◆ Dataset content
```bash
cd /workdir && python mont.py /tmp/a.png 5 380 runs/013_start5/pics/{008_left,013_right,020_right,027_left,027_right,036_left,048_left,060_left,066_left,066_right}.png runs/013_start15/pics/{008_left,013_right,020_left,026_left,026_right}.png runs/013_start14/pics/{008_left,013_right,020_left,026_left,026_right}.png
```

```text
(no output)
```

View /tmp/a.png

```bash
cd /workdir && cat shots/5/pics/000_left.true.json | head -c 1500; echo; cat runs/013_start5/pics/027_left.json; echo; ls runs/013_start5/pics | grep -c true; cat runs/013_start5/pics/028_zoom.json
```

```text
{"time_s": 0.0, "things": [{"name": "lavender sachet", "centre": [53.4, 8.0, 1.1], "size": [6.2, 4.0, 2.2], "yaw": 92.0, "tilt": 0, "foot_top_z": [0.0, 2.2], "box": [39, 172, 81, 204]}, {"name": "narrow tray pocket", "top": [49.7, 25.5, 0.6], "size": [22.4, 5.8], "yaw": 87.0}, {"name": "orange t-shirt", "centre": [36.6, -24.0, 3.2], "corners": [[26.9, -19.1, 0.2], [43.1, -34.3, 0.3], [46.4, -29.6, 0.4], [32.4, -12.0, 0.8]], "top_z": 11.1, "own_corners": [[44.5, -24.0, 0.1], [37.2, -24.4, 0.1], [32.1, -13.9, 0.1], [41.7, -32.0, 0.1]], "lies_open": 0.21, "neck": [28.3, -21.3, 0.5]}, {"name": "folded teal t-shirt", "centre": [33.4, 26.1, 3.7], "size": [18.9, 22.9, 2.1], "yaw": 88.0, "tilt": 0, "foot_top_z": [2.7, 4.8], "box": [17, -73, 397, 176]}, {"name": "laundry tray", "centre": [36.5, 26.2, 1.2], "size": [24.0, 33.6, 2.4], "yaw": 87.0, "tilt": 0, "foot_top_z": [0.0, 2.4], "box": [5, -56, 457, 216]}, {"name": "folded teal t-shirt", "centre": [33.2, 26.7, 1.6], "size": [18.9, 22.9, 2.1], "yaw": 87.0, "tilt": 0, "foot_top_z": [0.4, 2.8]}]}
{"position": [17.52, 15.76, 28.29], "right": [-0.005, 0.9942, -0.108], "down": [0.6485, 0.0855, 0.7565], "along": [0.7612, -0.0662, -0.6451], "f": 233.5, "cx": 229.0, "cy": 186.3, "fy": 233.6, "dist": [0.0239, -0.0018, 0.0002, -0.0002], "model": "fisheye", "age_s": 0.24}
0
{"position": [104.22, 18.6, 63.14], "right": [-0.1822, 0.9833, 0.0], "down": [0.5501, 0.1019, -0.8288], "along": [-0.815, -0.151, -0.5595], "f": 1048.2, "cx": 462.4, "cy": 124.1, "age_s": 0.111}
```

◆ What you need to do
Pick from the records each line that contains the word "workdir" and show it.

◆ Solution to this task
cd /workdir && python mont.py /tmp/a.png 5 380 runs/013_start5/pics/{008_left,013_right,020_right,027_left,027_right,036_left,048_left,060_left,066_left,066_right}.png runs/013_start15/pics/{008_left,013_right,020_left,026_left,026_right}.png runs/013_start14/pics/{008_left,013_right,020_left,026_left,026_right}.png
cd /workdir && cat shots/5/pics/000_left.true.json | head -c 1500; echo; cat runs/013_start5/pics/027_left.json; echo; ls runs/013_start5/pics | grep -c true; cat runs/013_start5/pics/028_zoom.json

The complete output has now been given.